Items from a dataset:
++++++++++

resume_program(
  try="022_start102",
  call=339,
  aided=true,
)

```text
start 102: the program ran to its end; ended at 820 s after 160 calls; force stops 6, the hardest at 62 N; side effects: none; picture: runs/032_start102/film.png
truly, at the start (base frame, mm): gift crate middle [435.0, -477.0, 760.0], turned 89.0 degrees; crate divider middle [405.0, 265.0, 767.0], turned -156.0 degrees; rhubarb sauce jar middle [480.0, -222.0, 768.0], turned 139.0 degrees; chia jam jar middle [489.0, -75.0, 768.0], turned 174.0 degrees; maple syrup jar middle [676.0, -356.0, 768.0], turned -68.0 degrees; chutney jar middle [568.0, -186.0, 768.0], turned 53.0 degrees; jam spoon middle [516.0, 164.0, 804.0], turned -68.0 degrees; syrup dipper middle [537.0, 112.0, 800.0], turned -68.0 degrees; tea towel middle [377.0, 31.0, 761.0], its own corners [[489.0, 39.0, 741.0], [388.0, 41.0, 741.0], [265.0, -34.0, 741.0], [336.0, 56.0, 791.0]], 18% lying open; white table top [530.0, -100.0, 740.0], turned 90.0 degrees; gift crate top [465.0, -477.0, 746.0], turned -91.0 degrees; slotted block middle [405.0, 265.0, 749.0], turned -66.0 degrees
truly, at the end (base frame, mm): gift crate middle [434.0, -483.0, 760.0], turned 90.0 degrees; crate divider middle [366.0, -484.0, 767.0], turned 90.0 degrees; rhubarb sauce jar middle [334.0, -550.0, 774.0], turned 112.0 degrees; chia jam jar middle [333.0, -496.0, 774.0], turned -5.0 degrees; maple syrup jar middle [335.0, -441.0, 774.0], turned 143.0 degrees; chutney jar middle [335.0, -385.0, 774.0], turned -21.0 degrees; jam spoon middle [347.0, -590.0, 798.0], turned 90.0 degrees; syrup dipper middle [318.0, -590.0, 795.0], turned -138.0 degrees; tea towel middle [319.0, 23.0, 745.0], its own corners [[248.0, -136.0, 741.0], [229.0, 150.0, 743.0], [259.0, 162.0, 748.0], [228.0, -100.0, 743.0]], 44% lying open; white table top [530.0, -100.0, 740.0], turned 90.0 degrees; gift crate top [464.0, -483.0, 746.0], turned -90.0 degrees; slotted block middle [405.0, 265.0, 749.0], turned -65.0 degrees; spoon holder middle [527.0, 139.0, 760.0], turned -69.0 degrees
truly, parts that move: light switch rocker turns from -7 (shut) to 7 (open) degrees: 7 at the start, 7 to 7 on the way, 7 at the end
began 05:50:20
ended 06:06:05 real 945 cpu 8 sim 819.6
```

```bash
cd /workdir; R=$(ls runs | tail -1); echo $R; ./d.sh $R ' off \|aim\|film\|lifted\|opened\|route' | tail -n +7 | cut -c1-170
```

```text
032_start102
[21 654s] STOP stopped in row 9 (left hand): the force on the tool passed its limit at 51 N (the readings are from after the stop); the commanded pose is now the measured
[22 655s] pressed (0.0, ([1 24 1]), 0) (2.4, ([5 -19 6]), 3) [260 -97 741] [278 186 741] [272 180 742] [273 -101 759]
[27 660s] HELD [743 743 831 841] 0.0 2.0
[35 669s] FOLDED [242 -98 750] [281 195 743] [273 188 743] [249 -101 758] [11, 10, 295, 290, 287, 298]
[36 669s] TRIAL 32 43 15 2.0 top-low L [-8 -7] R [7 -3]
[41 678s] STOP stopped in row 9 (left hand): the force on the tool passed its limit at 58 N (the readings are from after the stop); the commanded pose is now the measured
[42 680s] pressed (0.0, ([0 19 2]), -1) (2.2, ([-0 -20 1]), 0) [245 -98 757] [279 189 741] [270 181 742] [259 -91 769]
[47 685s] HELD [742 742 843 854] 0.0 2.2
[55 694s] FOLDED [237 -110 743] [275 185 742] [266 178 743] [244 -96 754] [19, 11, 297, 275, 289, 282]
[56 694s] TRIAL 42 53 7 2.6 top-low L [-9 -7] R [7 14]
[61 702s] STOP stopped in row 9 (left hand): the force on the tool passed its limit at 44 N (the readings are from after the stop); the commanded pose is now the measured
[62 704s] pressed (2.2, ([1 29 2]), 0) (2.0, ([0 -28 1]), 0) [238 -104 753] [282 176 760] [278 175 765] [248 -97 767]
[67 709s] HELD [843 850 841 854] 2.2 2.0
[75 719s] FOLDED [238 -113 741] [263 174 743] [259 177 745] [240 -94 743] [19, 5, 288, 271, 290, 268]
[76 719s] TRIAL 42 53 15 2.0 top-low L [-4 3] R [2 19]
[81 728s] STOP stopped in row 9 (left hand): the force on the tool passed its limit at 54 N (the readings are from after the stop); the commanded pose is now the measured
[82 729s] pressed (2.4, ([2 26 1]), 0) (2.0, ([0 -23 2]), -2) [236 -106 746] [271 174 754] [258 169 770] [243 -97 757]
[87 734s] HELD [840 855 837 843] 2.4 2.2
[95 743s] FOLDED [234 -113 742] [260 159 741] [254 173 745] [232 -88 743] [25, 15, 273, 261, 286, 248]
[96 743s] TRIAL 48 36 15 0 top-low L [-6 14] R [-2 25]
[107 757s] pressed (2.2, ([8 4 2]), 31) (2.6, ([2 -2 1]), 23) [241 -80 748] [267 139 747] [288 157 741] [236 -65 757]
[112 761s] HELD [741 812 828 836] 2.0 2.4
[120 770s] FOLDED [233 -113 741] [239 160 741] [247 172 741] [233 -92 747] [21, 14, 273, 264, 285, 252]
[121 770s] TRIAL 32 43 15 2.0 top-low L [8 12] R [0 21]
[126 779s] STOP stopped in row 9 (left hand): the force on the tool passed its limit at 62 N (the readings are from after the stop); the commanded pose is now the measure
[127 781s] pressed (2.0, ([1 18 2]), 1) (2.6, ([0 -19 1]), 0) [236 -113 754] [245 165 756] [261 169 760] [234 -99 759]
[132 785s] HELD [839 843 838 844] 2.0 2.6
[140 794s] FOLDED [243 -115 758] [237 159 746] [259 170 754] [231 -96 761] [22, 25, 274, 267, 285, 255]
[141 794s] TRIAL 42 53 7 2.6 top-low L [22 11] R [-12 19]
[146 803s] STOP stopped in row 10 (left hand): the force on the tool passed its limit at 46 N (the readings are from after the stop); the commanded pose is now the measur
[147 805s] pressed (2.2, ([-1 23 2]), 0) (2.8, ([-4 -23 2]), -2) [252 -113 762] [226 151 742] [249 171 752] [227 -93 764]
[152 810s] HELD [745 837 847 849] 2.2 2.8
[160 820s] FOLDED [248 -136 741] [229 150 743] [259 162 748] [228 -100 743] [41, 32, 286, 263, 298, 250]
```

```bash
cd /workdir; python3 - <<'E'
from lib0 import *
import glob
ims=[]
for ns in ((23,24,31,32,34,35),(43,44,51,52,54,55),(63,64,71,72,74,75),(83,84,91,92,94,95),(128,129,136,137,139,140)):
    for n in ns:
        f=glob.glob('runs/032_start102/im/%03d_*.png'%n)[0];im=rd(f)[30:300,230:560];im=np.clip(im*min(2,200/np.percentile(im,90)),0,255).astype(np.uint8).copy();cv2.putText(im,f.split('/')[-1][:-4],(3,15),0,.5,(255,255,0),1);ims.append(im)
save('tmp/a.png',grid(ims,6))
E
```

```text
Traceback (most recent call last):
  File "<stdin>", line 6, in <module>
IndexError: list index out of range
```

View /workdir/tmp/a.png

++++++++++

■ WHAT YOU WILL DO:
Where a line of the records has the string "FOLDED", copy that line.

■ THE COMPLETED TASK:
[35 669s] FOLDED [242 -98 750] [281 195 743] [273 188 743] [249 -101 758] [11, 10, 295, 290, 287, 298]
[55 694s] FOLDED [237 -110 743] [275 185 742] [266 178 743] [244 -96 754] [19, 11, 297, 275, 289, 282]
[75 719s] FOLDED [238 -113 741] [263 174 743] [259 177 745] [240 -94 743] [19, 5, 288, 271, 290, 268]
[95 743s] FOLDED [234 -113 742] [260 159 741] [254 173 745] [232 -88 743] [25, 15, 273, 261, 286, 248]
[120 770s] FOLDED [233 -113 741] [239 160 741] [247 172 741] [233 -92 747] [21, 14, 273, 264, 285, 252]
[140 794s] FOLDED [243 -115 758] [237 159 746] [259 170 754] [231 -96 761] [22, 25, 274, 267, 285, 255]
[160 820s] FOLDED [248 -136 741] [229 150 743] [259 162 748] [228 -100 743] [41, 32, 286, 263, 298, 250]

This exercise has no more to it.